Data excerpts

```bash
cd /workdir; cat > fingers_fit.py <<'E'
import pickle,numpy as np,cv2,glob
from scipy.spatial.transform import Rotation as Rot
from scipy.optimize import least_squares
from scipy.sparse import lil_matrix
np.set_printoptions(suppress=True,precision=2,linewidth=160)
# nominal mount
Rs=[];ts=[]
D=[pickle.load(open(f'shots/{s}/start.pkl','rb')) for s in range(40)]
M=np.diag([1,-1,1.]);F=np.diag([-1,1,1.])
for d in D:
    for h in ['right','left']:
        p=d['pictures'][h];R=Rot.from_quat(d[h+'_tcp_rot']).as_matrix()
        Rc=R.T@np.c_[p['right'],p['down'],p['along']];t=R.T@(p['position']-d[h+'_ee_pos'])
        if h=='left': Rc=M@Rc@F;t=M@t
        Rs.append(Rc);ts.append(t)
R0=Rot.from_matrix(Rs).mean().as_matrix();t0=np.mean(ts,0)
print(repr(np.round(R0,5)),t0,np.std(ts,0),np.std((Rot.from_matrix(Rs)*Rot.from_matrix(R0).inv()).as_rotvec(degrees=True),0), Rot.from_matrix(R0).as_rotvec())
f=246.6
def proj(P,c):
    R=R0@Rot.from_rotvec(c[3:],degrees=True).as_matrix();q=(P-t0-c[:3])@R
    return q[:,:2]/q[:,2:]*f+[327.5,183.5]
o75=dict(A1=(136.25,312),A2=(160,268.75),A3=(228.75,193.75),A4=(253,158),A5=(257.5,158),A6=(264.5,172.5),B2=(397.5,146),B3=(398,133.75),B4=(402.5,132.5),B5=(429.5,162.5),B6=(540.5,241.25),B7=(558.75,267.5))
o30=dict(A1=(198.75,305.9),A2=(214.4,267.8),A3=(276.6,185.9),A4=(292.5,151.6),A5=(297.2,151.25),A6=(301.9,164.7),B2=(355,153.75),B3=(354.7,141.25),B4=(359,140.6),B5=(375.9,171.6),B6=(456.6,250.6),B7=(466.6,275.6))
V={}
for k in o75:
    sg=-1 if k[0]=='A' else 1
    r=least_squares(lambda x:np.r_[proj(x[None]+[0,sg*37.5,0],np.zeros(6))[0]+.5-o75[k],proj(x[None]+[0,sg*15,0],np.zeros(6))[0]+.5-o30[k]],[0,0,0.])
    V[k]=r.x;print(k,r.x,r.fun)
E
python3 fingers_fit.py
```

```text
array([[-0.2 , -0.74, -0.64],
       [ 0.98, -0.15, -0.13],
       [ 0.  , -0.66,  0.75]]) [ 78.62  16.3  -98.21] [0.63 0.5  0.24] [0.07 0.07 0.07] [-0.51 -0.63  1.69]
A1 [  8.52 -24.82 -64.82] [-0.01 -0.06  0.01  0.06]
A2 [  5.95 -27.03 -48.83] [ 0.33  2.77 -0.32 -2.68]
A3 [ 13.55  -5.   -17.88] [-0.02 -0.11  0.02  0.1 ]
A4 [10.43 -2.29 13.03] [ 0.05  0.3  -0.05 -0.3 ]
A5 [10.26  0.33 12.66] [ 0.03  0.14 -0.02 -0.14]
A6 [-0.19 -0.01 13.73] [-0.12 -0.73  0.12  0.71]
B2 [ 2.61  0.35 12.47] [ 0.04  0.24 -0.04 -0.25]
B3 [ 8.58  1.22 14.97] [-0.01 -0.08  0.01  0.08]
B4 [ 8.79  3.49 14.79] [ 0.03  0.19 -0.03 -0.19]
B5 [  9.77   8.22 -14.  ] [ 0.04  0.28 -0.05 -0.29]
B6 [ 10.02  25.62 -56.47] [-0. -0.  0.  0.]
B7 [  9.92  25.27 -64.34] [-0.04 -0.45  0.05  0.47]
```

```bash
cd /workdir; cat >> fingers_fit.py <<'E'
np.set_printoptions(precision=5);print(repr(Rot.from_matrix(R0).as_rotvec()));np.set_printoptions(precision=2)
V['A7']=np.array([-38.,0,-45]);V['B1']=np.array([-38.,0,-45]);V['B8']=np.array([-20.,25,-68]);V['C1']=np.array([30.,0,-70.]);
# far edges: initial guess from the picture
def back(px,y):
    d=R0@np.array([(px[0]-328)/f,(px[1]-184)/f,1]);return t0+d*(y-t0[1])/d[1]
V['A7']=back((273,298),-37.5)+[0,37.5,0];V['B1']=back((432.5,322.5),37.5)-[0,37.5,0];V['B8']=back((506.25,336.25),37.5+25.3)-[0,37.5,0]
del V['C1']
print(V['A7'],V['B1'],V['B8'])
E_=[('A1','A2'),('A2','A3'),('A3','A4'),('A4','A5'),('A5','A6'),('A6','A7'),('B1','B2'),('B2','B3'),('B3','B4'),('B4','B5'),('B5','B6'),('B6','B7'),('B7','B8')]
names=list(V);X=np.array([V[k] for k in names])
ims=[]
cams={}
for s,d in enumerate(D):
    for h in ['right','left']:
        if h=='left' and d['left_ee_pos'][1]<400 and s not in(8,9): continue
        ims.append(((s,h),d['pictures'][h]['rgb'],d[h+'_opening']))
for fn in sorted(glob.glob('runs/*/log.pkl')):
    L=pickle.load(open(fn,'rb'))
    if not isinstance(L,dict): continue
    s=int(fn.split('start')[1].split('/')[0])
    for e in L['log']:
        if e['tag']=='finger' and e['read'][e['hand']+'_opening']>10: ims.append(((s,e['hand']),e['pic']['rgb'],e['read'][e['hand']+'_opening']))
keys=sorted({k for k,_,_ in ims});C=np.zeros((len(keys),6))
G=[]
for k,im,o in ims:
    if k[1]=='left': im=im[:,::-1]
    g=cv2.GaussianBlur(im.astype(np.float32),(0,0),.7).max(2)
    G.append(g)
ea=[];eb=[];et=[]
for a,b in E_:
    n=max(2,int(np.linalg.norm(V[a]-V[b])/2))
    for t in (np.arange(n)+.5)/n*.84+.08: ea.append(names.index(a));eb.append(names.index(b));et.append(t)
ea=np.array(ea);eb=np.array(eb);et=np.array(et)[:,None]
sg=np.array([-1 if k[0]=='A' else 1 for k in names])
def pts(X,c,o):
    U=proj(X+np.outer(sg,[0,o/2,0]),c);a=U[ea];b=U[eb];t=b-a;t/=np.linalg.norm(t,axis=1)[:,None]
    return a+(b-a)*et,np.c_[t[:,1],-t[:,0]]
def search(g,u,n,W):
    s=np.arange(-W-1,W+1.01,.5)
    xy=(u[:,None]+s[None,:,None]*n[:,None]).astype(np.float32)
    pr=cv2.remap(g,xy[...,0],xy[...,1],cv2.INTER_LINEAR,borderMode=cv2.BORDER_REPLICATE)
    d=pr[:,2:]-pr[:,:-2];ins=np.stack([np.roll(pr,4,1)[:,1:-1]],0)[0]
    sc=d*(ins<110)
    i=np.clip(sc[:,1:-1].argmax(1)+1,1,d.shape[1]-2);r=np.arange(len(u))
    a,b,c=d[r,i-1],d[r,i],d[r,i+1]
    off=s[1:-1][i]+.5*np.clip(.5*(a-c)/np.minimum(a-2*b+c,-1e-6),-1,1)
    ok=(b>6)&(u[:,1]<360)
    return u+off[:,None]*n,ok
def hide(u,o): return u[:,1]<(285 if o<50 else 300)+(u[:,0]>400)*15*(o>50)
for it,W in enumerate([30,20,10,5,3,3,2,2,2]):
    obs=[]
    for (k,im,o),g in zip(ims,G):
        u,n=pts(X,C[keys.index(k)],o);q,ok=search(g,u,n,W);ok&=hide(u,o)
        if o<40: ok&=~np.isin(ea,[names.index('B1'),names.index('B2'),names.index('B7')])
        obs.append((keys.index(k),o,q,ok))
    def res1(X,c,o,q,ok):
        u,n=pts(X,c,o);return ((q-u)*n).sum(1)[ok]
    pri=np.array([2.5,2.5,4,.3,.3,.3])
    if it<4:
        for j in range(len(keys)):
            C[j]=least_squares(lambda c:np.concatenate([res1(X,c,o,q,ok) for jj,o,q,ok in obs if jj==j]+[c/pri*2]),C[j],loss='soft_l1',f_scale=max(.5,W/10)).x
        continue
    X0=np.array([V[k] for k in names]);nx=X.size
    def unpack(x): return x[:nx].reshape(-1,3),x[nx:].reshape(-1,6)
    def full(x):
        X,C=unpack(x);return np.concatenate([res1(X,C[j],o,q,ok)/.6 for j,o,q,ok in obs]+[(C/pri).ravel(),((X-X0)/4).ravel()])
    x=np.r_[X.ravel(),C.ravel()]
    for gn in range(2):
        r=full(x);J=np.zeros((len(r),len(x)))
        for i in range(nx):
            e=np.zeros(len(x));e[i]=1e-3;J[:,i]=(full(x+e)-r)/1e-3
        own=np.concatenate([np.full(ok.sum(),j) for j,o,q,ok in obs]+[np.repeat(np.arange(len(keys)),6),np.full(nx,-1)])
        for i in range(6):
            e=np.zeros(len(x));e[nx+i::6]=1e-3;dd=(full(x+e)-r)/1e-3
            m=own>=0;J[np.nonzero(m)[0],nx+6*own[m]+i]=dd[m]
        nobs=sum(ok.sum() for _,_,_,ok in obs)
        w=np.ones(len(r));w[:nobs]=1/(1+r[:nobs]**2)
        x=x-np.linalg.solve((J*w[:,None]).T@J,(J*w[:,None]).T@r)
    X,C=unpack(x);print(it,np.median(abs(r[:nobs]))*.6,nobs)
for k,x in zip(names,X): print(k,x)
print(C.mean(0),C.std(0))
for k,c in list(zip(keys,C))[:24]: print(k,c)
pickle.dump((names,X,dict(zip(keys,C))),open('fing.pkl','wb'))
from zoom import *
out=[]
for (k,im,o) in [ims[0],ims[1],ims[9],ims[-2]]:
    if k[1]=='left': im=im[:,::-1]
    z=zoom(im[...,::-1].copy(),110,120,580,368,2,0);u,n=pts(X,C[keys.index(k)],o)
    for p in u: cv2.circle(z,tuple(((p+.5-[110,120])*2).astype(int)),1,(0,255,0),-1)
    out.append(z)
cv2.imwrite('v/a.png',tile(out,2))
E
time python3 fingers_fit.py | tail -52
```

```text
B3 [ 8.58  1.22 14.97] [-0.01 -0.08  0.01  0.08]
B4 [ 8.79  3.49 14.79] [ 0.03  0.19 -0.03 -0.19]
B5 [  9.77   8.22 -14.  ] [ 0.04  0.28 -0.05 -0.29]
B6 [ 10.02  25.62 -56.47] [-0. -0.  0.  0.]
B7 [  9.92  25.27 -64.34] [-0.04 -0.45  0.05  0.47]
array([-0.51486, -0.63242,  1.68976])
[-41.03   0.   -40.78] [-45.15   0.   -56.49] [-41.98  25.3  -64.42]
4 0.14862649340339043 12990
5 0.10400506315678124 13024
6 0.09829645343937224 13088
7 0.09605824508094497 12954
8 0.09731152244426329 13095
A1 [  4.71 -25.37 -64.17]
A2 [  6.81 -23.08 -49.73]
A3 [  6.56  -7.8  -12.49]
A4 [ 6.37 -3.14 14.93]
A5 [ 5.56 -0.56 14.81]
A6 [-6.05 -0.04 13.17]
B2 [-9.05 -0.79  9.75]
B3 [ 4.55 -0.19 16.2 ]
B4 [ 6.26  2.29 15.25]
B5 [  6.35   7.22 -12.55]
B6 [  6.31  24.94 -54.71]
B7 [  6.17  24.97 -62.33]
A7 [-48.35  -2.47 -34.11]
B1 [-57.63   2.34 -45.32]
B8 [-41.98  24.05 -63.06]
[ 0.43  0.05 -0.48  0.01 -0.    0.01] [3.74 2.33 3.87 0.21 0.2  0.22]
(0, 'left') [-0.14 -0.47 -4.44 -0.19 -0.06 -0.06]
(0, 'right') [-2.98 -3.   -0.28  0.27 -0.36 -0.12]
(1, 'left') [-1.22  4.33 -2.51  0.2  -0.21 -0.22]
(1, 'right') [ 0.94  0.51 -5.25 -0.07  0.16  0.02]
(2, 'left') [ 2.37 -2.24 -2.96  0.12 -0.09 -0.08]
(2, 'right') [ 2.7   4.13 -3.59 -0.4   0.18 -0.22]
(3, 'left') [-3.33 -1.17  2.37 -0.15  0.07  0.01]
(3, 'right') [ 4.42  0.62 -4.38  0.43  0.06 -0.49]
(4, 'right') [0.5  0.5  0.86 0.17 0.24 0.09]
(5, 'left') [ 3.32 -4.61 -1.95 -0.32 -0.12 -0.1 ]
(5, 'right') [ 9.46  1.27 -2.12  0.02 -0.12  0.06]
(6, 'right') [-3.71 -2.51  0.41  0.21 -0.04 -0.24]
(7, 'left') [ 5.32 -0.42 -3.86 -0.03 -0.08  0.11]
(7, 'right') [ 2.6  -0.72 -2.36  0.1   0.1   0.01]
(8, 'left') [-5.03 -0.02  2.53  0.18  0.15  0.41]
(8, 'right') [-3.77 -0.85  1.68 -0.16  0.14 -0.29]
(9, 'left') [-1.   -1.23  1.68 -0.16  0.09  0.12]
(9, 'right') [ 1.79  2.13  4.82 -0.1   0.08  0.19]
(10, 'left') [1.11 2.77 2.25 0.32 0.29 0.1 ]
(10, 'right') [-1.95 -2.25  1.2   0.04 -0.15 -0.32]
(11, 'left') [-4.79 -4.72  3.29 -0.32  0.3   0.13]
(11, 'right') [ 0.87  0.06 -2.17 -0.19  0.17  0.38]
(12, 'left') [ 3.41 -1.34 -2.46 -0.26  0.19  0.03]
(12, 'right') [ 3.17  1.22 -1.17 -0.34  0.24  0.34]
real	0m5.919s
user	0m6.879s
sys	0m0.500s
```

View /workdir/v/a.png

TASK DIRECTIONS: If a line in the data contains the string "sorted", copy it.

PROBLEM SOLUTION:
for fn in sorted(glob.glob('runs/*/log.pkl')):
keys=sorted({k for k,_,_ in ims});C=np.zeros((len(keys),6))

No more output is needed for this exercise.